Неохотно съезжаю с пригорка и, охваченный этой негой покоя и тишины, еду по мягкому лугу. Но Румынке, очевидно, хочется поскорее добраться до деревни и узнать, что там за уголок, где тоже живут люди, живут, радуются, страдают…

Вот речка и мост, вот уже близки потемневшие домики и узорчатые окна, и чистые улицы, и поворот, и картинка, навсегда запечатлевшаяся в памяти.

Девушек двадцать болгарок – все красавицы, как на подбор, все высокие, стройные, все гордые, с большими черными глазами, красивыми белыми лицами, взявшись за руки, с венками на головах, что-то поют и кружатся в хороводе.

Это хоровод русалок. Это выставка красавиц.

Вокруг старухи, дети.

Я стою очарованный, прирос к седлу, не могу оторвать глаз от волшебного видения, – и вдруг крик, и все исчезает быстро, как видение, закрываются окна, и через мгновение я один в глухой пустой улице, и никого больше, и так пусто, точно вымерли все или выселилась деревня.

Я долго стучусь, пока наконец удается вызвать мне какого-то старика, немного понимающего русский язык, и я объясняю ему цель своего приезда. И много еще времени проходит, пока наконец собирается небольшой кружок болгар, и я слышу свое имя:

– Кептен Саблин.

На меня смотрят уже не так угрюмо и кивают головами.
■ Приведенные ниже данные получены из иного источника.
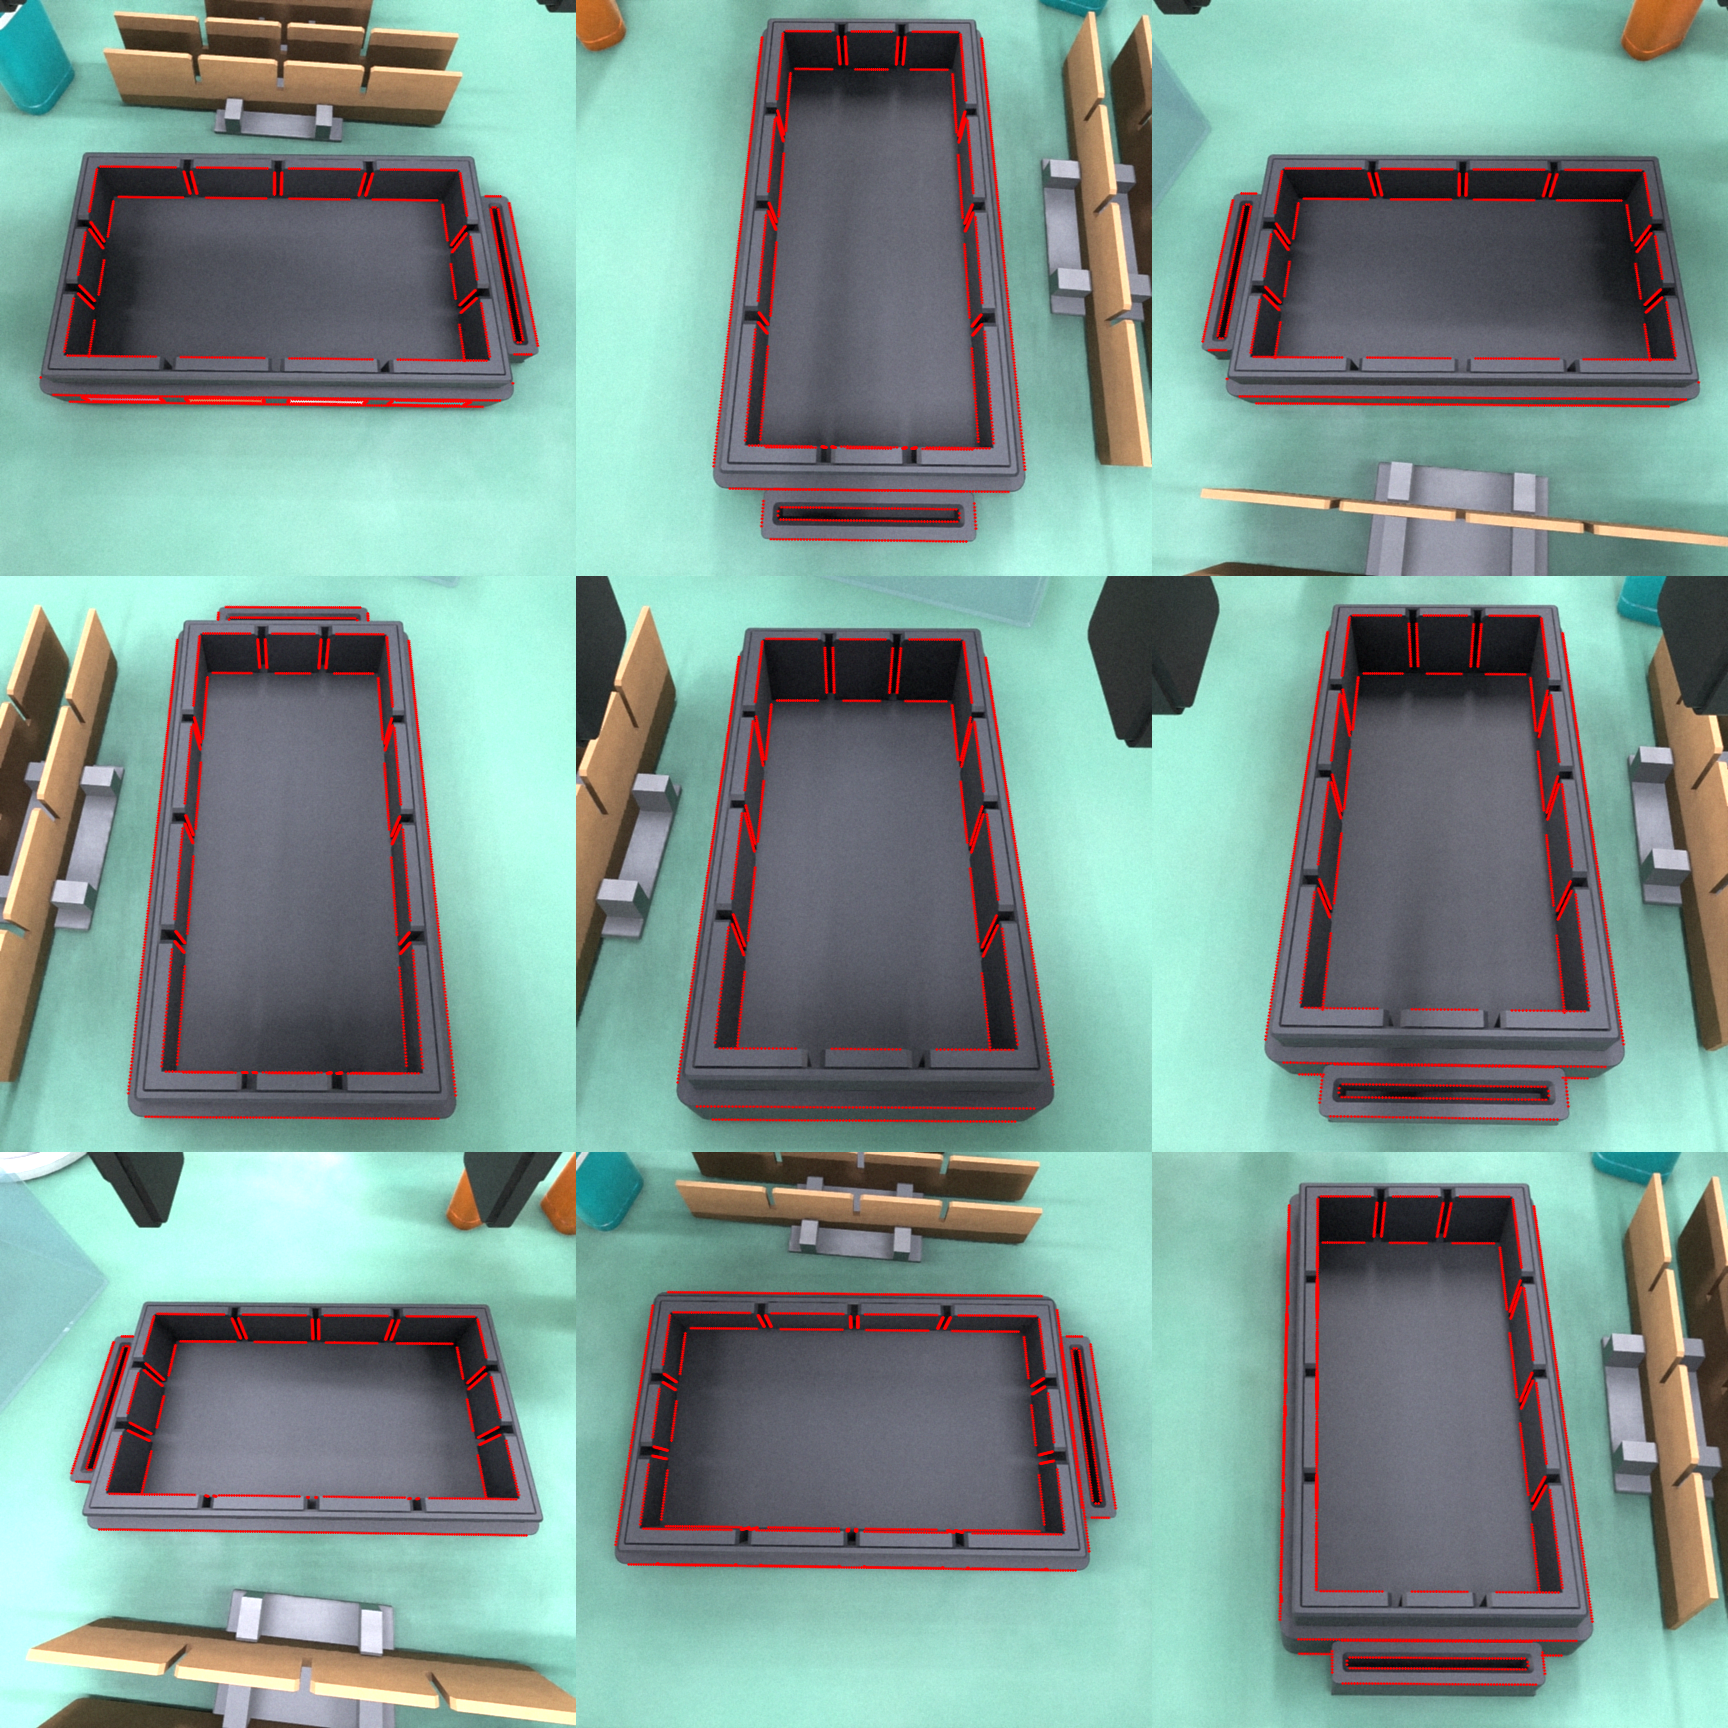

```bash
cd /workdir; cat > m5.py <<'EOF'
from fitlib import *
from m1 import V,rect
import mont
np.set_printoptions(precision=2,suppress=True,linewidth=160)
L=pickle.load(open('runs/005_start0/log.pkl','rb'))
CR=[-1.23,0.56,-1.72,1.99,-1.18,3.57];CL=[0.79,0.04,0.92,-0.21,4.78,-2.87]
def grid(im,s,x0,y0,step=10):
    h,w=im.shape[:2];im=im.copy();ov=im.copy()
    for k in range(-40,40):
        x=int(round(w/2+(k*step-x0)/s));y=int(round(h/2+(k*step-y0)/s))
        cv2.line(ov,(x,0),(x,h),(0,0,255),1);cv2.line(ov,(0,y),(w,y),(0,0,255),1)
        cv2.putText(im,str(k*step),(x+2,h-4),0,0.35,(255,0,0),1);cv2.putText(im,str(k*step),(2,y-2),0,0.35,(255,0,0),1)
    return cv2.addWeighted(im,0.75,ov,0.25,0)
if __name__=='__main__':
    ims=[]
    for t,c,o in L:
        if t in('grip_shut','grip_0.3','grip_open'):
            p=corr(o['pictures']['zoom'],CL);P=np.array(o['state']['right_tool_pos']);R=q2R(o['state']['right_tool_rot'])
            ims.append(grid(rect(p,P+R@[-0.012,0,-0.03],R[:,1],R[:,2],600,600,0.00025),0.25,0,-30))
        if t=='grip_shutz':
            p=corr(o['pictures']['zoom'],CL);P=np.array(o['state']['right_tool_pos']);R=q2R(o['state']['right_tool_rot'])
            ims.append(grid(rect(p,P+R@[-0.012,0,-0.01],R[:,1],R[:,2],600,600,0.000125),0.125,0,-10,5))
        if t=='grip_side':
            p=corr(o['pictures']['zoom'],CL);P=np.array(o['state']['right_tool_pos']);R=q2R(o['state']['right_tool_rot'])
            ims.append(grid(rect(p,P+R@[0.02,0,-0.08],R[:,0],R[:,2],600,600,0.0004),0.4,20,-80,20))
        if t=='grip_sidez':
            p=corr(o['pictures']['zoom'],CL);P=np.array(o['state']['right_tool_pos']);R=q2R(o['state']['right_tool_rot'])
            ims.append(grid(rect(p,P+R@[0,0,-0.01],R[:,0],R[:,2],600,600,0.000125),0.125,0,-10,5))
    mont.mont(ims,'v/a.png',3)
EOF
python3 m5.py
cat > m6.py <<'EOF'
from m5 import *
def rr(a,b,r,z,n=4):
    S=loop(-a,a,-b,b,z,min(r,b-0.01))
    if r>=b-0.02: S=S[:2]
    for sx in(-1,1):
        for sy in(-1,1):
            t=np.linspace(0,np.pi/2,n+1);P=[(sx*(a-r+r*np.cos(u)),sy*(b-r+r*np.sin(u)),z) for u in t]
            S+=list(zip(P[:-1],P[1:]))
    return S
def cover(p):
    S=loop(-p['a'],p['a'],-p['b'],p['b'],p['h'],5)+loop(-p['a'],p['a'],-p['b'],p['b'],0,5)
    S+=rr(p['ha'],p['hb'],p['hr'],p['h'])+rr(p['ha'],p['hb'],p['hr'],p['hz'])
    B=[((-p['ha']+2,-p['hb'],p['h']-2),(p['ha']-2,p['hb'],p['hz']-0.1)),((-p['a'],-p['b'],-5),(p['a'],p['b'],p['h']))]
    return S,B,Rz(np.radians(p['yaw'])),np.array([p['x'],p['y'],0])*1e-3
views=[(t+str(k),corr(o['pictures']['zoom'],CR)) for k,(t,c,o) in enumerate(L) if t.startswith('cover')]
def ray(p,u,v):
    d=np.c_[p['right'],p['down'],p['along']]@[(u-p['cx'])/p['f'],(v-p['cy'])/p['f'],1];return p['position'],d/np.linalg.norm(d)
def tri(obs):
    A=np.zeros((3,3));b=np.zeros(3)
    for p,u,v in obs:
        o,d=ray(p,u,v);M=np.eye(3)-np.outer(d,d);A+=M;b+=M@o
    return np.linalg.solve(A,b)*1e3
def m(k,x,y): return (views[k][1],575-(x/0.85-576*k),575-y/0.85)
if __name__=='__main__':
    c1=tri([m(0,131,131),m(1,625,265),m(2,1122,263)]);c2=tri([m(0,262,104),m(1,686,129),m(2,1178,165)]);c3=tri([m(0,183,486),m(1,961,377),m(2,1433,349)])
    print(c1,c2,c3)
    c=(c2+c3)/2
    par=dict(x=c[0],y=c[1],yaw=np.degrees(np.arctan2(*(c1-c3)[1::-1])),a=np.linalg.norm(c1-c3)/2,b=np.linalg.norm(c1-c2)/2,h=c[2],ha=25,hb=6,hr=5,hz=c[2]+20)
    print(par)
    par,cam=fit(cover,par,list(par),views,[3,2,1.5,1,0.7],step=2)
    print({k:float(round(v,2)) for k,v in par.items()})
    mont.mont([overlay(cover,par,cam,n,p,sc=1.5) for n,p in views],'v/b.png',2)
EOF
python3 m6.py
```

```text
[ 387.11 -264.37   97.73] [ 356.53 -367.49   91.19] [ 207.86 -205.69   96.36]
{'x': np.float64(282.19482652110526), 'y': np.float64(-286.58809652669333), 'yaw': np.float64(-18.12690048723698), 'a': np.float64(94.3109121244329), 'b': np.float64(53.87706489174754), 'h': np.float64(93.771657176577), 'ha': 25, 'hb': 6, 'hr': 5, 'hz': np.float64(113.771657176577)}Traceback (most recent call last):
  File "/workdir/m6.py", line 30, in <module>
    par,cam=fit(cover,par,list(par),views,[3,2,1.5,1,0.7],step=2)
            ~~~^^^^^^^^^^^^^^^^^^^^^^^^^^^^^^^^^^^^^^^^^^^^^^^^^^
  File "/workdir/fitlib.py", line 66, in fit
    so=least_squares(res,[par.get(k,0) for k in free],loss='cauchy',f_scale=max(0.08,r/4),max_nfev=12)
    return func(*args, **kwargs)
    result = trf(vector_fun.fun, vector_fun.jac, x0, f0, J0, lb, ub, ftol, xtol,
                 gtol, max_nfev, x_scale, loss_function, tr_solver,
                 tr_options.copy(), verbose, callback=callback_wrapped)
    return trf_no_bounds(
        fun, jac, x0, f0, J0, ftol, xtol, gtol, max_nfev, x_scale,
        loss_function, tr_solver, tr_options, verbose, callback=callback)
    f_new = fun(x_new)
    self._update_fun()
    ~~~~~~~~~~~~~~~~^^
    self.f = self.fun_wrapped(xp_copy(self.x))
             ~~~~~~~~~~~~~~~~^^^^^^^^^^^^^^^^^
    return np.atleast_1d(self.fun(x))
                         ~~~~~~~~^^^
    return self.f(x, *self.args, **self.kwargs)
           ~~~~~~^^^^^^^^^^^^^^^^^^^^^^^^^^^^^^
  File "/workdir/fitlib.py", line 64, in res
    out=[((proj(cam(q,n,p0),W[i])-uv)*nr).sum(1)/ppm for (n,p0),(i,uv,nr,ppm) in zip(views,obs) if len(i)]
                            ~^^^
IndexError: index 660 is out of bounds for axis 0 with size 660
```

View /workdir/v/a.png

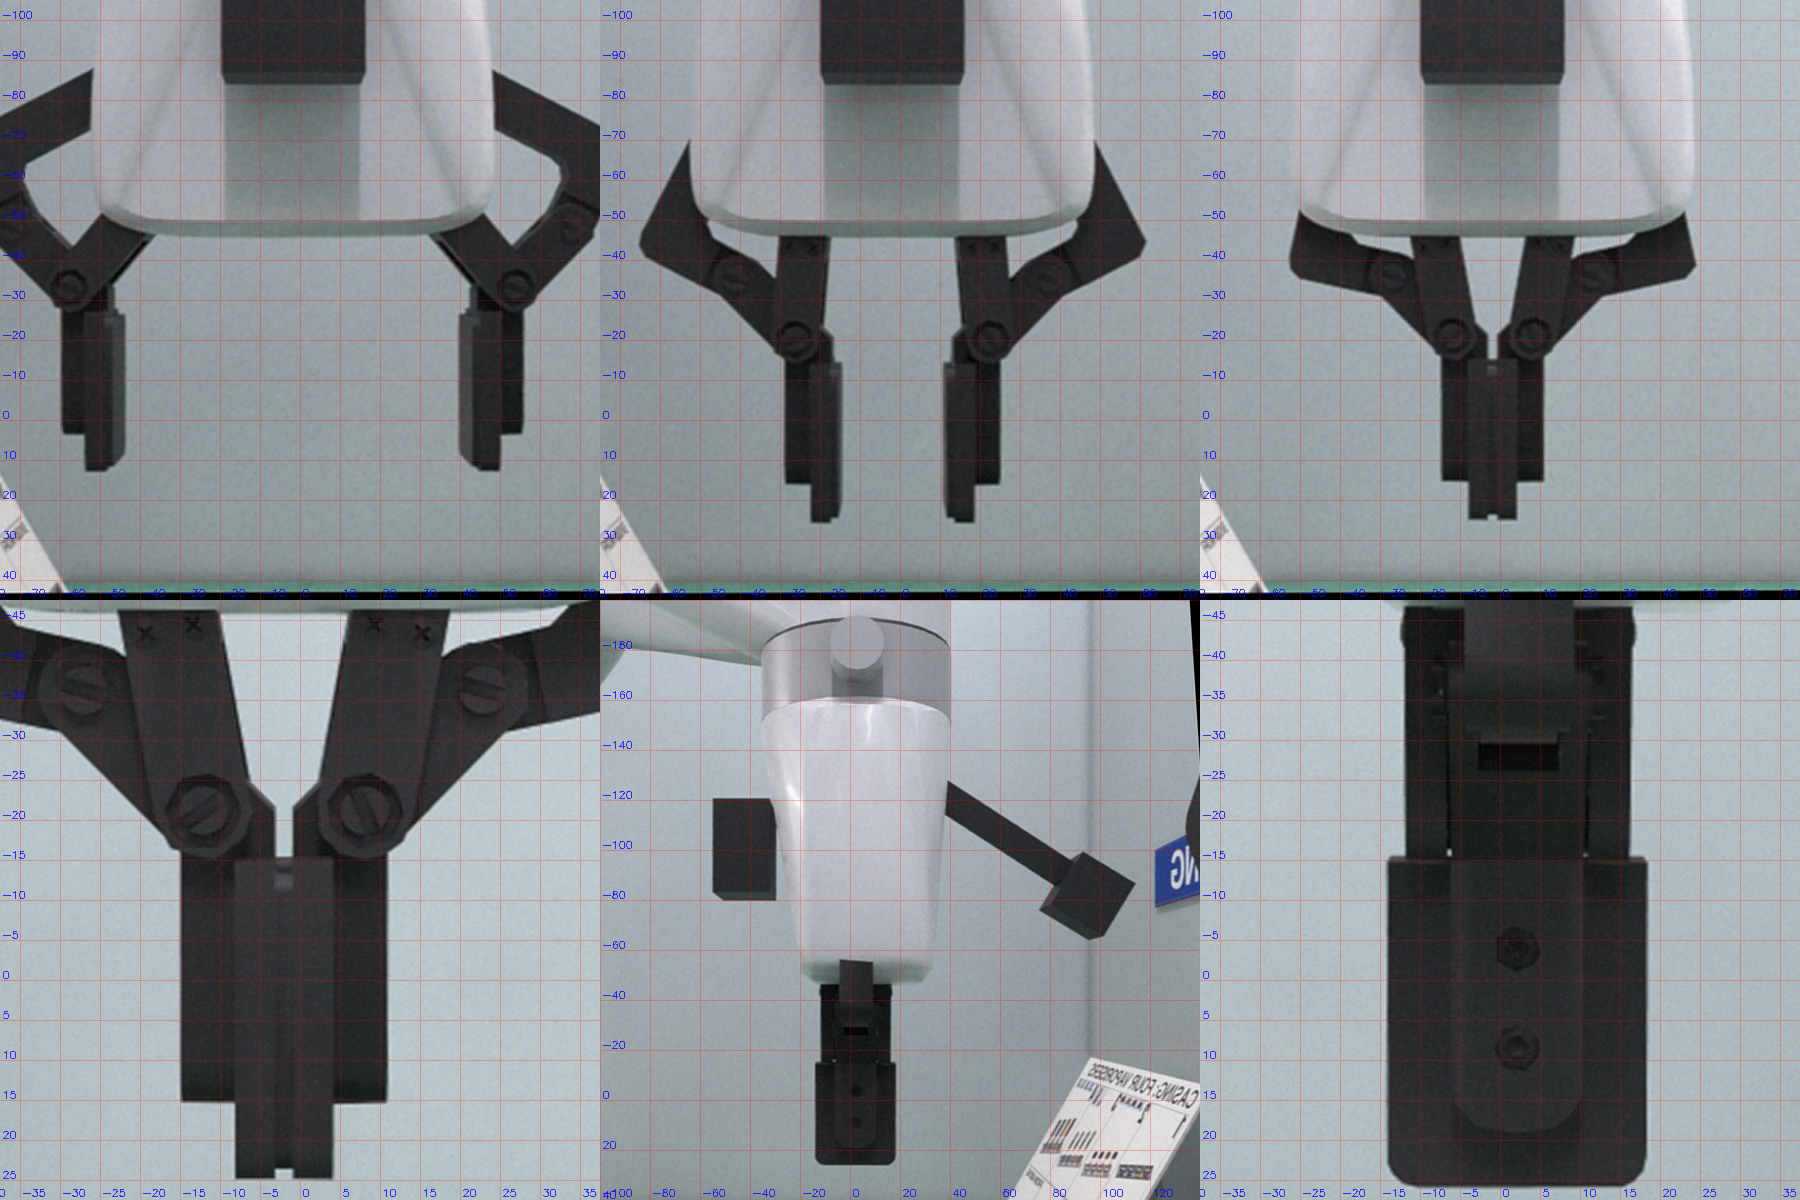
Начинается разговор относительно камыша. Два франка за сотню снопов: кажется, недорого. Я даю задаток. Доверие порождает доверие, и на вопрос, далеко ли турецкое селение, первый старик нехотя, опустив глаза, говорит, что чужеземцу не надо ездить по чужим селам, а тем более к туркам.

Он вскидывает на меня глаза, опять их опускает и кончает так спокойно, что мне делается немного не по себе:

– Иногда режут по большим дорогам…

Толпа стоит, точно слушает мой приговор, и смотрит мне в глаза: «Ты слышал?»

– Пусть режут, – отвечаю я, – совесть моя чиста, и я ничего не хочу дурного.

– Не надо деньги возить, не надо ездить…

Я хочу спросить о хороводе, посмотреть костюмы девушек, но толпа точно угадывает мои мысли, и никто не хочет смотреть на меня, и так чужды все мне, точно спрашивают: зачем же я еще стою, когда все сделано, и ко всему я не только жив, но и получил их добрый совет.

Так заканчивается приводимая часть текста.